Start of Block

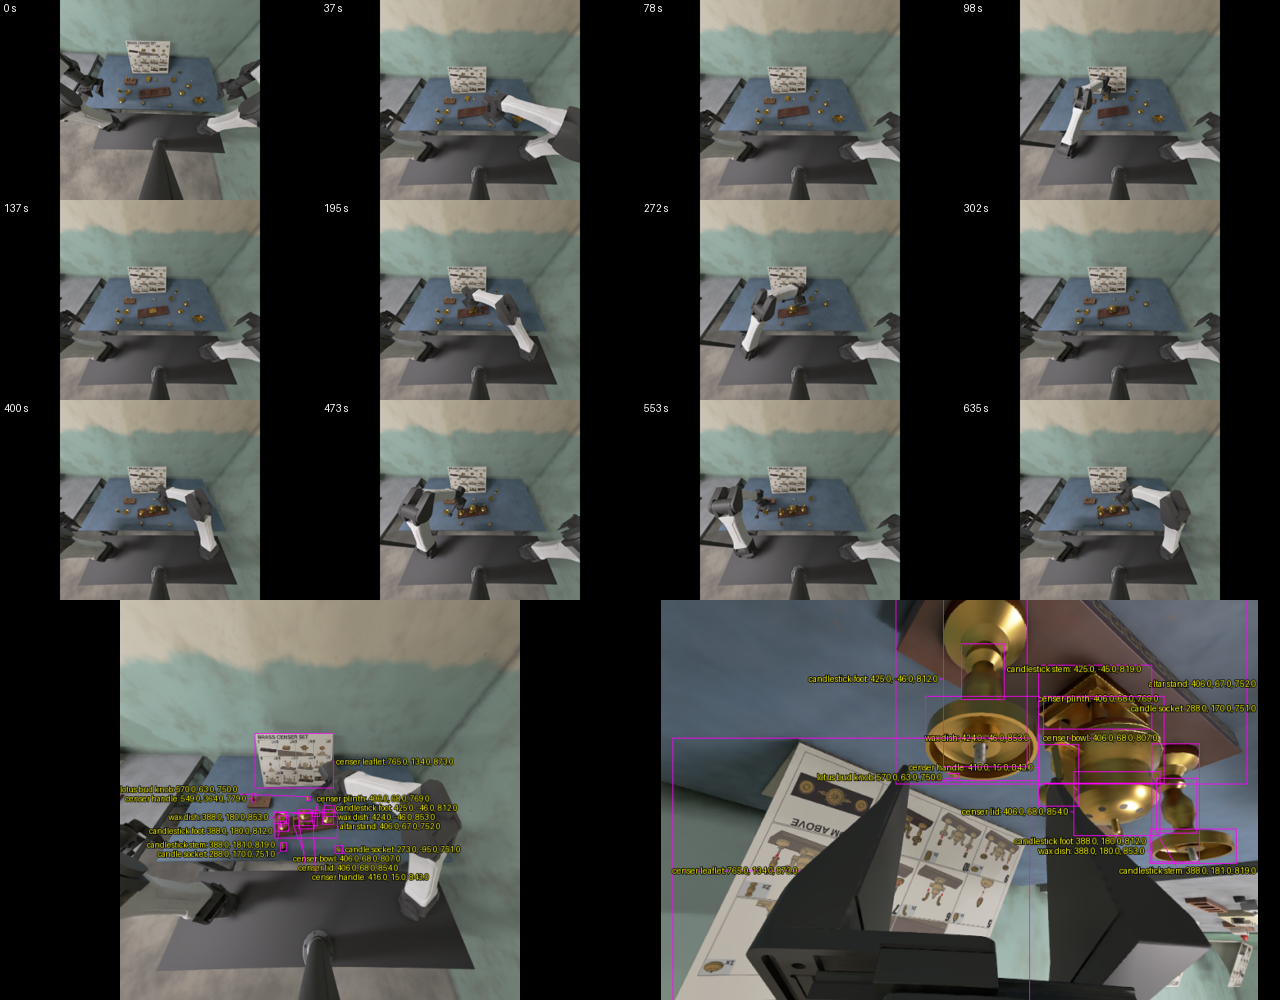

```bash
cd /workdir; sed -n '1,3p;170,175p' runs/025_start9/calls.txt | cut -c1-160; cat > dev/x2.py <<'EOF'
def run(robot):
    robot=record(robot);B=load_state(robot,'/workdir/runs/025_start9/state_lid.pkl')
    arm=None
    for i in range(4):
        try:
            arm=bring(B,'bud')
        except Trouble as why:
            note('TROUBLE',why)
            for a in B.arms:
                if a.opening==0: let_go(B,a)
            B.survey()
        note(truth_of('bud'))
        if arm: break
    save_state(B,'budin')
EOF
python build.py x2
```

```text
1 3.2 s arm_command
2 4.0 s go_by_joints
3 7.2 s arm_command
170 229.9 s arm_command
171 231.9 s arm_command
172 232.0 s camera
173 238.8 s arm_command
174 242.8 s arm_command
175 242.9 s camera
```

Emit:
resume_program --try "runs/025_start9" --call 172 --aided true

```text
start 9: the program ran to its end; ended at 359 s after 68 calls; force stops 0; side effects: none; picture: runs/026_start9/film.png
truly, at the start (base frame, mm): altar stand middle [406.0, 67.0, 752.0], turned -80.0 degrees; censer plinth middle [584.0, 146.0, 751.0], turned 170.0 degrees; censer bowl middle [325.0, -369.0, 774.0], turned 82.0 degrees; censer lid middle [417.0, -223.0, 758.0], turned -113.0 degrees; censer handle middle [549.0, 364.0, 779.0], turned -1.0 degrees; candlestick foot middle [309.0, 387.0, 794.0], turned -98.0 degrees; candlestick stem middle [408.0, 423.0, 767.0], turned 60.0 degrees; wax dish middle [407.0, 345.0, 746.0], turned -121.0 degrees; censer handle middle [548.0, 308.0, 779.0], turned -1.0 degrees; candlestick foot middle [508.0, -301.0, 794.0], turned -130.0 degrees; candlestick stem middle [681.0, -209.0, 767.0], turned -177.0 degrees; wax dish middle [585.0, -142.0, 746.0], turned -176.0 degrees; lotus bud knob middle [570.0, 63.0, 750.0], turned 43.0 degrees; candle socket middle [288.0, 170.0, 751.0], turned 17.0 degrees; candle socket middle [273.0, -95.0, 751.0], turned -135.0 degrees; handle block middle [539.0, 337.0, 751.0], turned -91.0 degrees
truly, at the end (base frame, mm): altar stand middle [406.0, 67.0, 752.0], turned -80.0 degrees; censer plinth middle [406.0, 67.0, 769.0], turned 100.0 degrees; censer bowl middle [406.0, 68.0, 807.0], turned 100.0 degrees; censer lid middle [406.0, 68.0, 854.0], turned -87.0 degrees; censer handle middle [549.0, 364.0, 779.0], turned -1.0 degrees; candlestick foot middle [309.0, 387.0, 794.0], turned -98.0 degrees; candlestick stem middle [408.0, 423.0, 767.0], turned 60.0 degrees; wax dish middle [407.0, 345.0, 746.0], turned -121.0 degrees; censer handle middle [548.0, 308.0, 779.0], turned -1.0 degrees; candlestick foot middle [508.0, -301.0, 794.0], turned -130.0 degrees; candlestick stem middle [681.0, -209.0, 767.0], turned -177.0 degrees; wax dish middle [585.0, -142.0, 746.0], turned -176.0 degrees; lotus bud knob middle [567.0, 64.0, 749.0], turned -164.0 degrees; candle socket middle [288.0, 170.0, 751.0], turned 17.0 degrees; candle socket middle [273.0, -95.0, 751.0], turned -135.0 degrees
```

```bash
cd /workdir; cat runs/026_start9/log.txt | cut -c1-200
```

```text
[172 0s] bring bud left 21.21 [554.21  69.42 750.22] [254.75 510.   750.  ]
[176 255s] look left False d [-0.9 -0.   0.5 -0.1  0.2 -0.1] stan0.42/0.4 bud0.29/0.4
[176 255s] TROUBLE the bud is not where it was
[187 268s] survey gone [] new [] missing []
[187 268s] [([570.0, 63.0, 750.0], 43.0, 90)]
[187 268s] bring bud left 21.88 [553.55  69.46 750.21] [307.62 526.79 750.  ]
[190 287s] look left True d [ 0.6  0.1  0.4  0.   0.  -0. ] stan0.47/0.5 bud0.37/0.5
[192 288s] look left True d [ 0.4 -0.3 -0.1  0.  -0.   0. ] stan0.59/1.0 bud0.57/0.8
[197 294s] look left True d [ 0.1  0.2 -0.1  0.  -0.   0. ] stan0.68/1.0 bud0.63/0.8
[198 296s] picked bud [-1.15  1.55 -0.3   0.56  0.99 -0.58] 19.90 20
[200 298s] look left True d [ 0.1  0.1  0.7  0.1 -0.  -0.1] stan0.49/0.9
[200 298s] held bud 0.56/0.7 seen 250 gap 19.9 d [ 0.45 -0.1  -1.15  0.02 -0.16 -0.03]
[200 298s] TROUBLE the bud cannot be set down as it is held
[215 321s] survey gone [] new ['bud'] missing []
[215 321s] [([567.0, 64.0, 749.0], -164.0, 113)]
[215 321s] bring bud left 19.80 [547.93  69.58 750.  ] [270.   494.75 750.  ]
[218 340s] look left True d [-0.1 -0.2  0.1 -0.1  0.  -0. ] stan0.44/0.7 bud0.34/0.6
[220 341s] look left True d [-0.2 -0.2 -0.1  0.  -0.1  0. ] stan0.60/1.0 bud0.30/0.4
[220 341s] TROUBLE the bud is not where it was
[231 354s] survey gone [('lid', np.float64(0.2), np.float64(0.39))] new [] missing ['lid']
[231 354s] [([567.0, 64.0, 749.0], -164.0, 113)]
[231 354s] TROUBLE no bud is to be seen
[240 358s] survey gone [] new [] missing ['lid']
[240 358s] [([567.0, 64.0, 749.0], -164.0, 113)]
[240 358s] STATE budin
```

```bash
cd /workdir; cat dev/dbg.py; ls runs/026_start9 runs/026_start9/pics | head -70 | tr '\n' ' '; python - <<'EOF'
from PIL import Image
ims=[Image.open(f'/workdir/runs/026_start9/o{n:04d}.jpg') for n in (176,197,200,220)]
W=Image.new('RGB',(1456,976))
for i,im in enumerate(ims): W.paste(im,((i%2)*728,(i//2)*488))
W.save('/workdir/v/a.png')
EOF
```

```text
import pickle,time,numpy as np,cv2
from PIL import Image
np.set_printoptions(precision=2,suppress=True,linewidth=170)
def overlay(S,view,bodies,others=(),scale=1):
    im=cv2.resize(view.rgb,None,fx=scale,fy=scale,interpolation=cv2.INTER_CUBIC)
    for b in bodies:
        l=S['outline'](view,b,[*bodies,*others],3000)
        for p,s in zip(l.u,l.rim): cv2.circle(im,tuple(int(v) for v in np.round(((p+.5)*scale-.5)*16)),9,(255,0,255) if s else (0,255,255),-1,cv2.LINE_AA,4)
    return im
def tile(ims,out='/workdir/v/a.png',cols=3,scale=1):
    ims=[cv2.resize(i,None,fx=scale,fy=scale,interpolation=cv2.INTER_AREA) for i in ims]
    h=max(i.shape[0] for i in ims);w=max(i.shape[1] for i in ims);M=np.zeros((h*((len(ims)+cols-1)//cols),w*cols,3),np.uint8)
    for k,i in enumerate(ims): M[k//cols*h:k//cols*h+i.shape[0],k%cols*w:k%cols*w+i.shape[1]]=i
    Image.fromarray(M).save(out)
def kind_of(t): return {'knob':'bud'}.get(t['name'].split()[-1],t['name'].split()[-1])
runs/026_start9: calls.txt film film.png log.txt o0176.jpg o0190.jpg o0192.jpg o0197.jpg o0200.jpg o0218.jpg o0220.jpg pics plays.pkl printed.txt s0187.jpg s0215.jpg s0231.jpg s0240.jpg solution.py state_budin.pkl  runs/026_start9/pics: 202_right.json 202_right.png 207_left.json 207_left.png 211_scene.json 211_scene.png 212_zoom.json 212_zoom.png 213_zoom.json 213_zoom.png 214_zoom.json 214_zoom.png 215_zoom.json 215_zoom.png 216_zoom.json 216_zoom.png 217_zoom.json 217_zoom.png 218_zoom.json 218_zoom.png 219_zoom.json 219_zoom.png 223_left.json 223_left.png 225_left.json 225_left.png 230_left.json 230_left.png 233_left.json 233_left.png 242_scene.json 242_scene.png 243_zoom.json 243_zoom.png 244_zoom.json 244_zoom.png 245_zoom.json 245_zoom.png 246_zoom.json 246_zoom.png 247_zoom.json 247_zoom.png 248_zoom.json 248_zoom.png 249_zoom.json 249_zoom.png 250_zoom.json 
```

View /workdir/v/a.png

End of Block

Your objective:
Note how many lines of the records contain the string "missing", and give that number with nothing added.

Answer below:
4